They want our kids to pretend that they’re the CEO of a juice company, and they need to figure out whether to make more cranberry juice or more grape juice according to a number of contraints. Maybe they’ll do the linear programming themselves, or maybe they’ll plug it into a computer. In any case, these sorts of highly contextualized, so-called real world problems are, in researched fact, a bad, bad, bad idea. Not only do they not interest most children—most children are not, nor do they dream of being the CEO of a juice company—these sorts of problems actually hinder transfer of abstract principles and problem solving structures to other types of problems and disciplines. What does go, however, are abstract relationships.

With a little practice and a lot of thought, it’s not hard to come up with motivating questions that live soley within the realm of mathematics. There’s no need to introduce confusing and distracting details from the physical world.

But, if you must, I could see the addition of more mathematics into the school day. What if we had two math classes, but disguised one of them as “real-world problem solving”? Then we wouldn’t have to compromise learning how to think through problems in an abstracted way that promotes the formation and understanding of relationships, and we’d have a venue for an integrated approach science, math, and technology with applications that is so hot nowadays.

Anyway, I’m meeting with the author sometime next week to talk about these sorts of issues in person. I’ll let you know how it goes.

Teachers in the New Capitalism

After reading my first post about the effects of the New Capitalism on education, Liz kindly sent me this article on the changing conception of career with regard to teaching from the Phi Delta Kappan. As I had mentioned before, onece upon a time, people choose a job for life. Indeed this is the case with the retiring class of teachers today, but those who are replacing them fall into three categories: the lifers, the explorers, and the capstoners. The first group wants to stay in teaching for a long time; the second sees teaching as a springboard to other things, but are still serious about education while they’re there; and the third have already done other things, are probably late along in life, and want to retire into teaching. In 2001 it was projected that we’d need about 2.1 million more teachers than we already had by 2010. I’m not sure what the numbers are now, but I’d find it hard to believe that many qualified, elementary and secondary school educators just walked onto the scene. So it’s important that we invite and make use of all three types of people. The trick, then, is how to keep them once we’ve got them, and how to make them into good teachers.

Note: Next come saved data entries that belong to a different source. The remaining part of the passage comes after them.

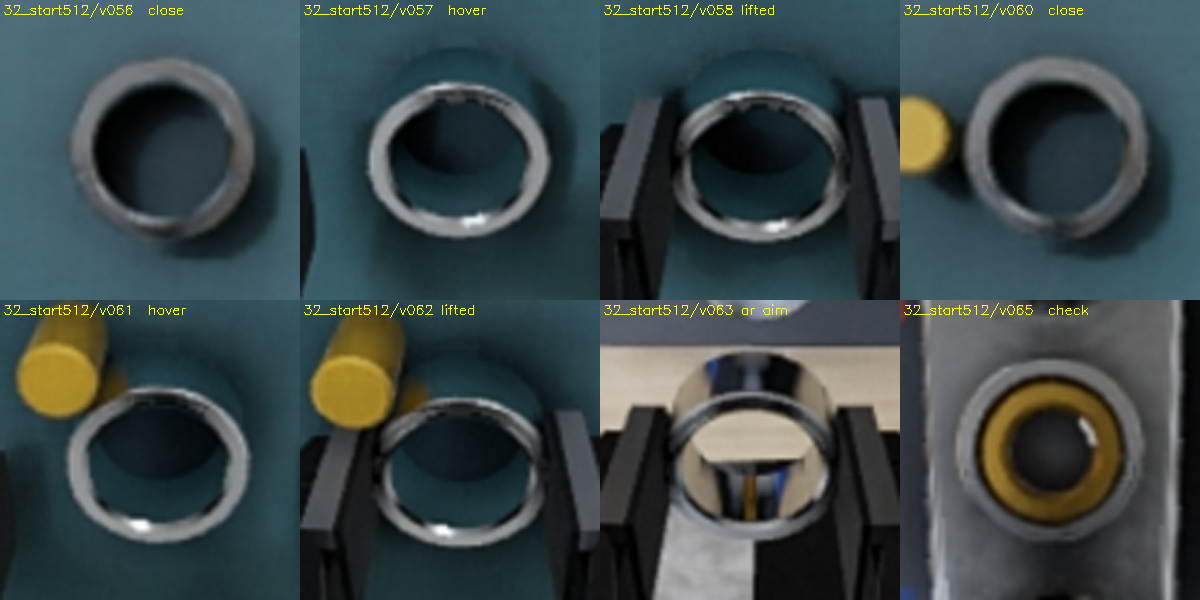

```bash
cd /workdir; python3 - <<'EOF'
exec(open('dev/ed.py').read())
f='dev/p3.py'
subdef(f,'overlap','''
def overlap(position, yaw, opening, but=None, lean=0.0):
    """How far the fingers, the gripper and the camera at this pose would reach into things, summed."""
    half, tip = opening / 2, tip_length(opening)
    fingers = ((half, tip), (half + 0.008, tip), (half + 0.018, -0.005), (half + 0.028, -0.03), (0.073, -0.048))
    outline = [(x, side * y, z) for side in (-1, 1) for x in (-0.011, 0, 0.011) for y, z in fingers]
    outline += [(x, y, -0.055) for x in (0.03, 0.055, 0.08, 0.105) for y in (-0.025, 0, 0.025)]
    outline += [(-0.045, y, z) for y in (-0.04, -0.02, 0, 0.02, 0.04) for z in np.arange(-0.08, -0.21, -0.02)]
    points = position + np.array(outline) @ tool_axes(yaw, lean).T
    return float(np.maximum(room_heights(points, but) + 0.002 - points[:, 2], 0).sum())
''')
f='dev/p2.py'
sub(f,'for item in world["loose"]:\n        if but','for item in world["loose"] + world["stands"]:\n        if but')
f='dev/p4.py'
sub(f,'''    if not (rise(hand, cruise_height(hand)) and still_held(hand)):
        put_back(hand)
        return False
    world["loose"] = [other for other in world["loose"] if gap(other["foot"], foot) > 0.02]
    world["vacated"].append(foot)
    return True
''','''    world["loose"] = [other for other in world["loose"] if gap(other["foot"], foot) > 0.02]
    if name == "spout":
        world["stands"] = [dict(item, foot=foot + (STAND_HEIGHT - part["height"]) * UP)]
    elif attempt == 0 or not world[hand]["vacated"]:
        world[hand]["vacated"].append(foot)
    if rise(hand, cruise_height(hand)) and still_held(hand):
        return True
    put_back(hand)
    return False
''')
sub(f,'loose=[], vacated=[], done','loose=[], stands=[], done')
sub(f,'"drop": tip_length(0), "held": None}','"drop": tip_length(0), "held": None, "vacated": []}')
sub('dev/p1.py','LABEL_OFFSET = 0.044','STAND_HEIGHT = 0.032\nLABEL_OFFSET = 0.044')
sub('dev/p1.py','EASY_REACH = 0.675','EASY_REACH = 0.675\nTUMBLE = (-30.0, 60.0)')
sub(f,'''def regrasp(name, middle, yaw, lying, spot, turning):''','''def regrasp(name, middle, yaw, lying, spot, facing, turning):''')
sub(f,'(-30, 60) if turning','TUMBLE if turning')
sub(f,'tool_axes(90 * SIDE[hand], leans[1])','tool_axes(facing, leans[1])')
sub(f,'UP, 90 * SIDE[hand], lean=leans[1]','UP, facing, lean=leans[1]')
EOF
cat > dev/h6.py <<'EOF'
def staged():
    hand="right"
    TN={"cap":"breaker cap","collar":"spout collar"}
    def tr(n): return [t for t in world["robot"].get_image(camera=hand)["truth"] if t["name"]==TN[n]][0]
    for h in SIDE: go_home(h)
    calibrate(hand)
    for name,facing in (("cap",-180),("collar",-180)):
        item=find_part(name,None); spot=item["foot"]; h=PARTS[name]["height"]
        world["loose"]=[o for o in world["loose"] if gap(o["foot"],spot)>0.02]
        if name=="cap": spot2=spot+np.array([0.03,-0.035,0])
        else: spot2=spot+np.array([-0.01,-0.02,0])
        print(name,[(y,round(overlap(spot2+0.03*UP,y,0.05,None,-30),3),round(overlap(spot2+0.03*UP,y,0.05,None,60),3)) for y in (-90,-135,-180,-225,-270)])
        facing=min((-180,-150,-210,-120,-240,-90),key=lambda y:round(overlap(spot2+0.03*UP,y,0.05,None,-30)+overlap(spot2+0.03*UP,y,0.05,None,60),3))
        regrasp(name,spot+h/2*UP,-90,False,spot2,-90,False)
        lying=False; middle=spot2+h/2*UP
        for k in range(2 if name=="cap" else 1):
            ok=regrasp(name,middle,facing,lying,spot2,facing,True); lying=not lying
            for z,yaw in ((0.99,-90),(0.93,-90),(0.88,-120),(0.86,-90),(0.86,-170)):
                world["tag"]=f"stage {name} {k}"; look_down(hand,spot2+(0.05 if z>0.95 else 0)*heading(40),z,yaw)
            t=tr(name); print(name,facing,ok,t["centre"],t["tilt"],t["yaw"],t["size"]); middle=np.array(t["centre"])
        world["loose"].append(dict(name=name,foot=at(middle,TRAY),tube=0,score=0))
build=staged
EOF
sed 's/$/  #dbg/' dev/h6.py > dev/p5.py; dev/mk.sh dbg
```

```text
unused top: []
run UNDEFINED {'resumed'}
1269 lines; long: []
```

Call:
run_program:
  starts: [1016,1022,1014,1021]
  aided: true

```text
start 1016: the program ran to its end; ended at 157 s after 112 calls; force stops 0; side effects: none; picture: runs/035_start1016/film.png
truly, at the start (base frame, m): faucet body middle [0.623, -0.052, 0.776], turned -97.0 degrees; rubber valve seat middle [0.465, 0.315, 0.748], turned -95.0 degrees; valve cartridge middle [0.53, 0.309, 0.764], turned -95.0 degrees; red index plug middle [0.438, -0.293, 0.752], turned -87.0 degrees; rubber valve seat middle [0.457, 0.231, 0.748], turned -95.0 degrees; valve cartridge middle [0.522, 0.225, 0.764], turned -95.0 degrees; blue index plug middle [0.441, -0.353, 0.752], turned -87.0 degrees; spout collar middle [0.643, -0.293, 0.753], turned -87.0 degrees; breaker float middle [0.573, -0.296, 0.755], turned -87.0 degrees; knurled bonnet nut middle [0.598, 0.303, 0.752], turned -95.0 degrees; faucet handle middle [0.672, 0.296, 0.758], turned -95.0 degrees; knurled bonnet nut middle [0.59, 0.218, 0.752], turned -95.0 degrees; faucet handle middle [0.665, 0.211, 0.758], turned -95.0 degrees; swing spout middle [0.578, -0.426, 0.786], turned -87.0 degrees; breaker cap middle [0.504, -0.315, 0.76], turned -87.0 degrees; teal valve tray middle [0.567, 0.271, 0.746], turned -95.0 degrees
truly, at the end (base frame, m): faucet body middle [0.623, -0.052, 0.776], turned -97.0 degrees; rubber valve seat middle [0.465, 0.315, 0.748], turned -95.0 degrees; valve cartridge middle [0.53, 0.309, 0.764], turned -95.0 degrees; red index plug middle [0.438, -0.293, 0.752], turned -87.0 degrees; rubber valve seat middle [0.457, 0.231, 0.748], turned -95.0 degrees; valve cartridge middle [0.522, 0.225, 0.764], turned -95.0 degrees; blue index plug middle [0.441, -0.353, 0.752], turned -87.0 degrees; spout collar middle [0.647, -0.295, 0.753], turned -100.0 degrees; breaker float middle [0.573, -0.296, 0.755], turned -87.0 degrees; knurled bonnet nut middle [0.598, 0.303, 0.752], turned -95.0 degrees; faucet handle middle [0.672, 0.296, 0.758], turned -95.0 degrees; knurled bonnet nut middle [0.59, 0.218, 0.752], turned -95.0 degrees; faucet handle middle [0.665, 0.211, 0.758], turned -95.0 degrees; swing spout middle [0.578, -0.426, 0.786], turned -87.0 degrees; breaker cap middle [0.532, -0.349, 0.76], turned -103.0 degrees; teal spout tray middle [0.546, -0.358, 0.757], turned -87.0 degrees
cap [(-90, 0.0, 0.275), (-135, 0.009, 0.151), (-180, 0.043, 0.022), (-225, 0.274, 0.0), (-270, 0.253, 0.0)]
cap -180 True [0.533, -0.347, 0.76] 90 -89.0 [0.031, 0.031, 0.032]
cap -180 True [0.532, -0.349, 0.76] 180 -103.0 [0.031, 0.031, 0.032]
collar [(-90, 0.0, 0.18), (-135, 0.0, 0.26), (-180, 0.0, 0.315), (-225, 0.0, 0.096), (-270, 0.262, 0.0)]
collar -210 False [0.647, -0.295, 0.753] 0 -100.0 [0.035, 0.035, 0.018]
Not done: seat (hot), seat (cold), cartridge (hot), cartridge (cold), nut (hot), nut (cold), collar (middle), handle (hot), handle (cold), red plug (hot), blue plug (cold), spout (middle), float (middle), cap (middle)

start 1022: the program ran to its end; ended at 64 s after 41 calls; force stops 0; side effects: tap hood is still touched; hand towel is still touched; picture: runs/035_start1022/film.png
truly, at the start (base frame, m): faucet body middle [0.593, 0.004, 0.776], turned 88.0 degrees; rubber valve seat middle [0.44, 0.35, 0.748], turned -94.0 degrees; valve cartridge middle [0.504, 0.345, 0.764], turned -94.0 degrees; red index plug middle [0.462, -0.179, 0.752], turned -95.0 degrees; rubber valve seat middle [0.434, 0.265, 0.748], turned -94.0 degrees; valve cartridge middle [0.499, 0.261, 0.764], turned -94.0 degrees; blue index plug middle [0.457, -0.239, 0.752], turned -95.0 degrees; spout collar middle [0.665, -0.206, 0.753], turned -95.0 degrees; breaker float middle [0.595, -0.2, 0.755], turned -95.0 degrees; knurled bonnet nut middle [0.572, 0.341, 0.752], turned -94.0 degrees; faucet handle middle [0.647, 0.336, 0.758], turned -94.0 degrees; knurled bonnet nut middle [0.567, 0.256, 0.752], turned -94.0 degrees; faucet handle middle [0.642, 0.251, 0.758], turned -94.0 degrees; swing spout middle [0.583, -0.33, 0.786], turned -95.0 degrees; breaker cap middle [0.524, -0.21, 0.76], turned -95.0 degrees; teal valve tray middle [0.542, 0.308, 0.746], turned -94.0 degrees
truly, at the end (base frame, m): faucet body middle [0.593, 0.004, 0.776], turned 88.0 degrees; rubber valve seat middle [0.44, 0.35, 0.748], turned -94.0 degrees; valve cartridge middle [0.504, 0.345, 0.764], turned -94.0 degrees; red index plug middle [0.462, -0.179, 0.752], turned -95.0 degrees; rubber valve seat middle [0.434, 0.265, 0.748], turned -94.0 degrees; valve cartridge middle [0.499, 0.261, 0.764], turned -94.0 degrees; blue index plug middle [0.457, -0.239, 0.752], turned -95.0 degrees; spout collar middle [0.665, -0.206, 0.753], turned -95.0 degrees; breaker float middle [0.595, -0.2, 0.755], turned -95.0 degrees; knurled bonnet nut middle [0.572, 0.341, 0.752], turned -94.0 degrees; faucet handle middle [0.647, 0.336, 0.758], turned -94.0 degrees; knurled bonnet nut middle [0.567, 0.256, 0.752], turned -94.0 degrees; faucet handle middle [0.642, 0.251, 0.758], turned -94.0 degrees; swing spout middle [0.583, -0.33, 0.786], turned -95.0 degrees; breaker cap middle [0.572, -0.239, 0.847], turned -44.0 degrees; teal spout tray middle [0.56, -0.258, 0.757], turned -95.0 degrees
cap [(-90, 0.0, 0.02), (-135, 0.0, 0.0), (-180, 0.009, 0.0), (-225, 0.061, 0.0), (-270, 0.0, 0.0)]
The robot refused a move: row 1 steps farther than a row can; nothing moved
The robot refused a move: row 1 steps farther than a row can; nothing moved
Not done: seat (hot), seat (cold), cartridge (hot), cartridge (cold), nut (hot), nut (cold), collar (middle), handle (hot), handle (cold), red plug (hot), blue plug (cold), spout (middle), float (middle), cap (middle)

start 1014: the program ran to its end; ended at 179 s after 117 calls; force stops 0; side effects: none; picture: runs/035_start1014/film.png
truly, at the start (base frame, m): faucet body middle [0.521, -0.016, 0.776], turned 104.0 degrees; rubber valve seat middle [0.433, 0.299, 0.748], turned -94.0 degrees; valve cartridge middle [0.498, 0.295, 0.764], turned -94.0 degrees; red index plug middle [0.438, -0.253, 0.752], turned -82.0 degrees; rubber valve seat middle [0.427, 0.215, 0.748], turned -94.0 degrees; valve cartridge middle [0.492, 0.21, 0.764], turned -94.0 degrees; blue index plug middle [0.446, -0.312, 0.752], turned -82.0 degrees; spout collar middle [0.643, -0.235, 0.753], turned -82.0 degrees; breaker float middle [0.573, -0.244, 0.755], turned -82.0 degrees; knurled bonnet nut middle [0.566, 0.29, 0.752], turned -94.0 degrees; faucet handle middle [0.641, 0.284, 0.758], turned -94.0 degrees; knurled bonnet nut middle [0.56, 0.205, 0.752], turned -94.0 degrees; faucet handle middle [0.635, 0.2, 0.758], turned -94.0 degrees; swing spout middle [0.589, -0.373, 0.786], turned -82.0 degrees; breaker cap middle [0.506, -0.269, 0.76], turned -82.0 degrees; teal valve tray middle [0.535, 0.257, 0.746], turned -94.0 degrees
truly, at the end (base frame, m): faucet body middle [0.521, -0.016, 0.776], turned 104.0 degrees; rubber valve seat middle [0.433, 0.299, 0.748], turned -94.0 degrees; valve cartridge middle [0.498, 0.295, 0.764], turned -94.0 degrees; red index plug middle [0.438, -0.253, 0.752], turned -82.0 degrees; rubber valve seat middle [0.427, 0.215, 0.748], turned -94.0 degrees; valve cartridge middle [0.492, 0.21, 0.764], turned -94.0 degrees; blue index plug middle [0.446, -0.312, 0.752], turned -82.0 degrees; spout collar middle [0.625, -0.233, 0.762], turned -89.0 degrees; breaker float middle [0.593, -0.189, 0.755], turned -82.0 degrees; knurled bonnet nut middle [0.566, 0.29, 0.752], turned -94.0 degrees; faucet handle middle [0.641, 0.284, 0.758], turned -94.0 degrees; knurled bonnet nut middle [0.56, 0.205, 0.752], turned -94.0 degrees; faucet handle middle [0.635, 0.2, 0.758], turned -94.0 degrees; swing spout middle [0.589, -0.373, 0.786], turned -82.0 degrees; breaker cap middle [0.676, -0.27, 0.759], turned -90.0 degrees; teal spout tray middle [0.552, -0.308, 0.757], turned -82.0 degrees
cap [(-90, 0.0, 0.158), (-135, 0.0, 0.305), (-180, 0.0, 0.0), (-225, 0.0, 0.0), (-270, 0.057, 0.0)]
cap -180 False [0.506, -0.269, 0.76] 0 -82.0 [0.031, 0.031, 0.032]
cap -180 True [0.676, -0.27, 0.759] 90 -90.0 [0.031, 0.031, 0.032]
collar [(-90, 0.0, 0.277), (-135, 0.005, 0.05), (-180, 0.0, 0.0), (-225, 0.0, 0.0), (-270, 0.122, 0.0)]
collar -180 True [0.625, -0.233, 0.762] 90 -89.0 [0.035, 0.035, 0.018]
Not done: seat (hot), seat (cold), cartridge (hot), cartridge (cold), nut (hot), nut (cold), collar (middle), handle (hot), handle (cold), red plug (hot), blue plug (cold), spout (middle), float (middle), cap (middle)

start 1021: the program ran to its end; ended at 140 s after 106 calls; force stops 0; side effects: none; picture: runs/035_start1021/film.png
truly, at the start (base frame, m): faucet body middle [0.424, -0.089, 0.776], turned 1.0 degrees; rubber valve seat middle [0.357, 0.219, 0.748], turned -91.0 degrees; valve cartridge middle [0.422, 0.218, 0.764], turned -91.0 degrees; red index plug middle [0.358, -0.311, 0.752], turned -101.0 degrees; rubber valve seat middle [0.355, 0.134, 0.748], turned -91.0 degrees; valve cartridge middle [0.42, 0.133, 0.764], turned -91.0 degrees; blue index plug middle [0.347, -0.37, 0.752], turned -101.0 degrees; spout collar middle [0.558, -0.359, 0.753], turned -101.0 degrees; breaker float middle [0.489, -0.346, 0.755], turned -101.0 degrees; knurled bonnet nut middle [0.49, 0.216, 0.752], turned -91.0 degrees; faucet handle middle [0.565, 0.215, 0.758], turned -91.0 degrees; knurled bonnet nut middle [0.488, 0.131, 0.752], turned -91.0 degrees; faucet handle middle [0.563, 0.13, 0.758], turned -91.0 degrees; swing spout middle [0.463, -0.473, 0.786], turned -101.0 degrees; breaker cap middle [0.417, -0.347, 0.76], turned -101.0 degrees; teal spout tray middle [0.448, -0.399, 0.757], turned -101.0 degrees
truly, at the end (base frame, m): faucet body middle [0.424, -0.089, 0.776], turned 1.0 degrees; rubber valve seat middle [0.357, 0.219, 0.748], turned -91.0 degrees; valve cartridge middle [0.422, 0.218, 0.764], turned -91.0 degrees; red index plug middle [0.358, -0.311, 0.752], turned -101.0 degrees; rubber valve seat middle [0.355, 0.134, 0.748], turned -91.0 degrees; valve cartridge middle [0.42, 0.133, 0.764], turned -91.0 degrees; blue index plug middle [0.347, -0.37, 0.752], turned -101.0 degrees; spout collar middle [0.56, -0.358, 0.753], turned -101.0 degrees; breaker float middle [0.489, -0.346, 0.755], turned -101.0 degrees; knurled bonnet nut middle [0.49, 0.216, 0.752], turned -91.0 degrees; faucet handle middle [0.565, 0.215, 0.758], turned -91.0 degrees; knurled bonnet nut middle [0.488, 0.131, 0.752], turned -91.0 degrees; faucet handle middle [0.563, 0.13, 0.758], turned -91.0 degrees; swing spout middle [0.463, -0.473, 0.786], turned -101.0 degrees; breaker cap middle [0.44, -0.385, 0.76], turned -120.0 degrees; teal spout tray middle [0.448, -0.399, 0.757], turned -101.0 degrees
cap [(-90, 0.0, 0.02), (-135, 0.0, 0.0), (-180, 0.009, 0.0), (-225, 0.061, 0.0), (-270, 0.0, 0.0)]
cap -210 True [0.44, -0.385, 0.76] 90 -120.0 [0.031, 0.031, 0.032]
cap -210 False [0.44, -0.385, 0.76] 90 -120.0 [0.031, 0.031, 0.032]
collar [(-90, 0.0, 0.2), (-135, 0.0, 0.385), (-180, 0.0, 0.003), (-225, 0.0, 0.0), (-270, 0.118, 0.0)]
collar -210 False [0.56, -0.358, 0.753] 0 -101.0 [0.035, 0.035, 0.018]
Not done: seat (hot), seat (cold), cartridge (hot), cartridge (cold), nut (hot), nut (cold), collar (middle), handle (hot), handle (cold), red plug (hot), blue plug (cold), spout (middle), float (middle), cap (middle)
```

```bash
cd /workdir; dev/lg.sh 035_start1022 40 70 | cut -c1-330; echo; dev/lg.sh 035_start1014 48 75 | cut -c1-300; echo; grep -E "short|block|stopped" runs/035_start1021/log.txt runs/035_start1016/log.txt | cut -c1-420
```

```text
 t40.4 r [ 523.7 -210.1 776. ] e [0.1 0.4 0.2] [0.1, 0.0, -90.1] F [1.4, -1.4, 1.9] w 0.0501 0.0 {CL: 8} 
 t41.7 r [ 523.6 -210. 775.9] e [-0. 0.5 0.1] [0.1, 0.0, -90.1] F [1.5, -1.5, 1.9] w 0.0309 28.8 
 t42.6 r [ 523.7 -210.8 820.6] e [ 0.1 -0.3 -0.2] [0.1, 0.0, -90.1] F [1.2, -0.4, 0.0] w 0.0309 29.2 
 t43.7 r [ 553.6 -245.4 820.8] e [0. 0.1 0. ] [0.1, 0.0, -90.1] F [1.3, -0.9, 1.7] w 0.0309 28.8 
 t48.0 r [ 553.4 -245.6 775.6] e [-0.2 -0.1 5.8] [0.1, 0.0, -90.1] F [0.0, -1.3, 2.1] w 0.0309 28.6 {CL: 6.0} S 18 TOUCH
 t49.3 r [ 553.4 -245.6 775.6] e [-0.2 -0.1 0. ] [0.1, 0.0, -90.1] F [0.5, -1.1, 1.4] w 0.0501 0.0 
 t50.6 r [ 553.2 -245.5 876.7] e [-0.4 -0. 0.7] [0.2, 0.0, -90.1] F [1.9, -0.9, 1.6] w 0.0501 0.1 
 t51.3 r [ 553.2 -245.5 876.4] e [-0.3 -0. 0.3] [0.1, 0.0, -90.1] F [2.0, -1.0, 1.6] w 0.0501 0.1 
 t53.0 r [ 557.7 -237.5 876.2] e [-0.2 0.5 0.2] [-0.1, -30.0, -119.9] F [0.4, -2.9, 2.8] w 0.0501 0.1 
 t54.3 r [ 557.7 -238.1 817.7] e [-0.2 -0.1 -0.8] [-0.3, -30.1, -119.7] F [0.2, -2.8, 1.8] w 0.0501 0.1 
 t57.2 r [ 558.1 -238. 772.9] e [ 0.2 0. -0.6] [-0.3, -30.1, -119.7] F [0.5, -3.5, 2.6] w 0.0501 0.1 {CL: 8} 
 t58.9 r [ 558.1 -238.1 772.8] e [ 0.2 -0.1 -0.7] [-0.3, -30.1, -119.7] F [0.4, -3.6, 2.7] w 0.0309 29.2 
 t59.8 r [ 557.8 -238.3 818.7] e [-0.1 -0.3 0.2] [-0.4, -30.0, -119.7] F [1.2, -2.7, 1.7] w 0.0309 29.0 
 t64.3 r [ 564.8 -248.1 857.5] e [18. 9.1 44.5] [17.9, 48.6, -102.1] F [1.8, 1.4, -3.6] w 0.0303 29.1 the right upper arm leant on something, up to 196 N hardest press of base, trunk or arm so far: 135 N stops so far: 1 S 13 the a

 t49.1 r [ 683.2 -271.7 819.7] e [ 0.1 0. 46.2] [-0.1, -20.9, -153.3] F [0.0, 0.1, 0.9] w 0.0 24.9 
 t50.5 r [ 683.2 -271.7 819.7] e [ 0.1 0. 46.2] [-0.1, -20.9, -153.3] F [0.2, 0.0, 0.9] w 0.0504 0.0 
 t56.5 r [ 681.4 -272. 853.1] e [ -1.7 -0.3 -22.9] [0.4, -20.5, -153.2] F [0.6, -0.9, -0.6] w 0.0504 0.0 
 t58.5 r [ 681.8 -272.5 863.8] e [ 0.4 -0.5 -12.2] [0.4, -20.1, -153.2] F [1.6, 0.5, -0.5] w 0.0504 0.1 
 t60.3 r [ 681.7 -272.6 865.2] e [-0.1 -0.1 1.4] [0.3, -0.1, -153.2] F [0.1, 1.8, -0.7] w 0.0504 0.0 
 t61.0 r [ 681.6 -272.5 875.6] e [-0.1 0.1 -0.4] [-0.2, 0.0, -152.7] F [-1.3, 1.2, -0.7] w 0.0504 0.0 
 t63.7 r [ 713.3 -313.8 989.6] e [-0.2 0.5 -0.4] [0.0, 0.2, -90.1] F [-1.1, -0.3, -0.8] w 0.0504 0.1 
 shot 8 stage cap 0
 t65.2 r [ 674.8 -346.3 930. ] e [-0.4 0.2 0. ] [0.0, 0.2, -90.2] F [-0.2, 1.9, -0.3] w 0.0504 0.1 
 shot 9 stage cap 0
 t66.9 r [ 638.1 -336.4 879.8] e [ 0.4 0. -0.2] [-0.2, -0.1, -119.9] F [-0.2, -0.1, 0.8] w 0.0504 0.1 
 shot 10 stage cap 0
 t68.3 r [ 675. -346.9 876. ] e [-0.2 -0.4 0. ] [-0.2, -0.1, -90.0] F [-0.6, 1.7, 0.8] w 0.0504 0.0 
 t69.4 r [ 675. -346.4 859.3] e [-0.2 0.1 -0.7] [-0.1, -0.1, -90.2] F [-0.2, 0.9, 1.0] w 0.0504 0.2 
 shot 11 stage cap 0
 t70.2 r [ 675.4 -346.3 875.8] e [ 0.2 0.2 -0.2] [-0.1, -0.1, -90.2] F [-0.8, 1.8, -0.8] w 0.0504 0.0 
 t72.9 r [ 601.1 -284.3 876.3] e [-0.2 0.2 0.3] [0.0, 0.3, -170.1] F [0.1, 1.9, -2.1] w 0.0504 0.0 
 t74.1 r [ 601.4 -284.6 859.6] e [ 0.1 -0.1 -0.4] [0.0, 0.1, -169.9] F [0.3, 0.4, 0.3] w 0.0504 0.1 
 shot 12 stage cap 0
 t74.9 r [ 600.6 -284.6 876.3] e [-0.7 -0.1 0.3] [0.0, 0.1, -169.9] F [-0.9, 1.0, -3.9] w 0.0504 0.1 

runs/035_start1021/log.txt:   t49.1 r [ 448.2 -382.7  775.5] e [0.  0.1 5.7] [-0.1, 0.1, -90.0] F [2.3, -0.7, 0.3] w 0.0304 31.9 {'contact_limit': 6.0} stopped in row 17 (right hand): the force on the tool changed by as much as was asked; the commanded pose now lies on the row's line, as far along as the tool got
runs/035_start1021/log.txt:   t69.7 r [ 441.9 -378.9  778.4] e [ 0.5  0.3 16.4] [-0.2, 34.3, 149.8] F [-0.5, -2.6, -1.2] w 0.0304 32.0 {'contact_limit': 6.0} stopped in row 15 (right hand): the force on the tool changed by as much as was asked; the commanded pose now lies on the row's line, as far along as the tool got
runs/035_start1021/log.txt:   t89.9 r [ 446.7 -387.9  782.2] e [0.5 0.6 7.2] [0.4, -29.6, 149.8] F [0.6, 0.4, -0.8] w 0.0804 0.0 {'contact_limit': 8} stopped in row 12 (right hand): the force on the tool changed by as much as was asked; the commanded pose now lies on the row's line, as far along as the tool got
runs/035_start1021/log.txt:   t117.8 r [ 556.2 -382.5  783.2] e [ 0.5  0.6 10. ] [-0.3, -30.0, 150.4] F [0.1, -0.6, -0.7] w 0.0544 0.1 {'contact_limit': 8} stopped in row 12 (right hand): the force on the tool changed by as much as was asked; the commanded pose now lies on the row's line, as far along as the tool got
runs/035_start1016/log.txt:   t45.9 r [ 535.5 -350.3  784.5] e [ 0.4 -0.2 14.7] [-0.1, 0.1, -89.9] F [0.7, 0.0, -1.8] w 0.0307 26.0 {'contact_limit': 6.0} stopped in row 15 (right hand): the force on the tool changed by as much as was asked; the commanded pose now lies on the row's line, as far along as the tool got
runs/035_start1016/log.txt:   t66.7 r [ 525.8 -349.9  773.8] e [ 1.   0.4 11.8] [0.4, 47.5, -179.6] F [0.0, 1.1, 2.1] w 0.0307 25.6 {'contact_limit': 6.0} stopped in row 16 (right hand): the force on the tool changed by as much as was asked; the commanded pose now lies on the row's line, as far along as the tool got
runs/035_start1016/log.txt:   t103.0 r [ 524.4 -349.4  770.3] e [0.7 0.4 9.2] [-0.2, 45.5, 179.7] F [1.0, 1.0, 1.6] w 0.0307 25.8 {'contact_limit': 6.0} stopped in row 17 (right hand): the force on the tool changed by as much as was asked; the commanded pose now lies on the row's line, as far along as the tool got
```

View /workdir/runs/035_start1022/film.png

For a moment, let’s pretend that the new lifers, the teachers who decided in third grade that what he wanted to do was teach, went to a teaching school, has full certification, and loves and wants to teach forever are the standard. [Of course I take great issue with the way math teachers are trained; but for now, I’ll hold those gripes aside.] The explorers aren’t sure they want to teach long-term, but they know they want to teach for a few years. These are the folks programs like Teach for America and the Massachusetts $20,000 signing bonus for new teachers—article on its limitations here—are after. I’m a bit weary of this lot. Most of them don’t stick around; many know that they’re going on to graduate and med school after a few years. They don’t have the time, experience, or training to be good teachers. And while they are usually very serious about their work, the reality of the situation is a bit bleak. After two years of working for Teach for America, volunteers bring raise their students on average from the 14th percentile the 17th. That’s not an awful lot. Even if we pick our teachers from an newly graduated, Ivy-league educated pool, studies have shown that merely being an expert in your field doesn’t make you an expert teacher in your field. [This is shocking, I know.] That’s why pedagogical training is so important. Knowing the facts is one thing; knowing how to teach those facts is another.

Likewise, the majority of capstoners lack any formal instruction in teaching. What’s worse, they often can’t afford the time or money to enter into a certification program. If we’re going to keep either of these groups around for the long haul, and to attract more into the lifers’ group, we need to train and support our fledgeling teachers. As I’ve said before, less than one percent of school budgets go to professional development nationally. Even then, programs like Programs in Professional Education at the Harvard Graduate School of Education focus on upper-level administration, not on entry-level teachers. Of course, there aren’t that many places to spend money on training. Many advanced courses—graduate level classes in history, science, math, etc.—are taught during the day and require full-time attention. And these classes are not designed with teachers in mind: they’re for the serious academic, and so, don’t pay much attention to the difficulties presented by the specific subject content. [This body of knowledge is called content pedagogical knowledge; you can’t teach chemistry the same way you teach art history. The fields are not the same, so your approach to them shouldn’t be the same.] here just isn’t an infrastructure to support our educators.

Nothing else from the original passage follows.